コート外に見えた光景にも、何度だって立ち上がるAにもイラついた様子の平等院がサーブトスをあげる。
「今度は顔だ……せいぜい頑張って避けるんだな!」
ここまでしておいて配慮も何もないが、平等院は仮にも女子であるAの顔にはボールを当てなかった。それでもとうとう苛立ちでその気持ちすら消えたらしく、冷たく言った彼がサーブを打つ。
既に反応する力も避ける力も残っておらず、ただ立っているだけの状態であったA。このままでは顔に当たってしまう――そう思われたときだった。
「いい加減にしやがれ!!」
目の前に割り込んできた人物によって、サーブは打ち返された。がたいのいい赤髪の男であるという事しか今の頭では理解できず、Aは状況を整理することすらままならない。ただ、何故か強い安心感を感じた。
自然と殻の力が抜けて、重力に従いふらりと横に倒れようとする体が何者かに支えられる。「辛かったね。」という優しい声と暖かい体温に、Aは気づくと目を閉じていた。
「……また俺の邪魔をするか。」
「してやるさ。お前のやり方は間違っている。」
鬼が鋭い目つきで睨むと、平等院くんは苛立ちを隠さず舌打ちをした。2人の間に険悪な空気が流れる。
そんな空気を断ち切ったのは、パン、と乾いた拍手の音だった。
「ハイ、そこまで〜。」
「試合は終わりです。キミ達も試合を見ていた選手達も、練習に戻るように。

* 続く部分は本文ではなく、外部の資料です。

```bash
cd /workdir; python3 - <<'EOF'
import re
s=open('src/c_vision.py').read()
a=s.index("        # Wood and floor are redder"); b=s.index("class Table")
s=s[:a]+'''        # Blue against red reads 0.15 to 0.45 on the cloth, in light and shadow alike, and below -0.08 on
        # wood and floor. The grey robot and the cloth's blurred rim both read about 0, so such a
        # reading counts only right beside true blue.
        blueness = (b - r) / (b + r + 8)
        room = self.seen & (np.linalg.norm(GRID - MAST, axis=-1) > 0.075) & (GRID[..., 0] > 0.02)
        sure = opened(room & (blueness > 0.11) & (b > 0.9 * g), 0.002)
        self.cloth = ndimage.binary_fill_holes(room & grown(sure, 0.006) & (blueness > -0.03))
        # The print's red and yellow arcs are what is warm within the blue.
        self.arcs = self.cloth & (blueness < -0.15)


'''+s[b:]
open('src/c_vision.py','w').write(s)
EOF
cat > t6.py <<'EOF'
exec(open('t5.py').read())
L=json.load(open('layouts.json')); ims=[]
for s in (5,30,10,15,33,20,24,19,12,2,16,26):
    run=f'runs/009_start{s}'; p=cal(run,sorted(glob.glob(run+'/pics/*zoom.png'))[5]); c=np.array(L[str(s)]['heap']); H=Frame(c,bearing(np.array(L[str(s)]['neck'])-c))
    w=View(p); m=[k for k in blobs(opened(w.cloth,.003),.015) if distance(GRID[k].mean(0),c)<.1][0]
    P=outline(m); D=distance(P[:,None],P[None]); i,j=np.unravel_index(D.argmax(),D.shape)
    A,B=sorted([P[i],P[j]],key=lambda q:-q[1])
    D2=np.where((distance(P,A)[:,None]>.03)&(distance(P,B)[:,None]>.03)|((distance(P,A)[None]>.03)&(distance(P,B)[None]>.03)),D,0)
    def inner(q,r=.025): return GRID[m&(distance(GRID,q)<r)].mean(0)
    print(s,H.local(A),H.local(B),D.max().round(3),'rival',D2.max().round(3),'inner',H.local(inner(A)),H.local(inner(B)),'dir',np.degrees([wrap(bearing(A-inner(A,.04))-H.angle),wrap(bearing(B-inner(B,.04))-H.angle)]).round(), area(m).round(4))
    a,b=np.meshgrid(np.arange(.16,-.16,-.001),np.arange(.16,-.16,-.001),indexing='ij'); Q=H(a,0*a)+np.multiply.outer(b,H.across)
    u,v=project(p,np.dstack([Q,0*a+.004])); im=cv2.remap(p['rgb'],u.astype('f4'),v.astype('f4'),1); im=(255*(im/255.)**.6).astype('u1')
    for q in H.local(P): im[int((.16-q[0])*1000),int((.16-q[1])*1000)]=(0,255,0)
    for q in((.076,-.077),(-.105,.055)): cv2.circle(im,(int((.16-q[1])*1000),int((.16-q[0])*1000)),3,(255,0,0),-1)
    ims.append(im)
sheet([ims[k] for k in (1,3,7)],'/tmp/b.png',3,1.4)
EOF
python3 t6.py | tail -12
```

」
コーチ達の言葉を受けて、平等院くんは僕達に背を向けた。周囲の選手達も去っていき、僕は改めて腕の中にいる少女に視線を向ける。
幸い顔にはひとつも傷はみられない。それでも腕や足には痛々しい傷跡が残っていた。所々ボールがすれてか血が出ている箇所が生々しくて痛々しい。顔をしかめると、鬼がそっと彼女を抱き上げた。
いくぞ、と小さい声で言って歩き出した鬼。その顔つきはまるでお兄ちゃんで、少しだけ頬が緩んだ。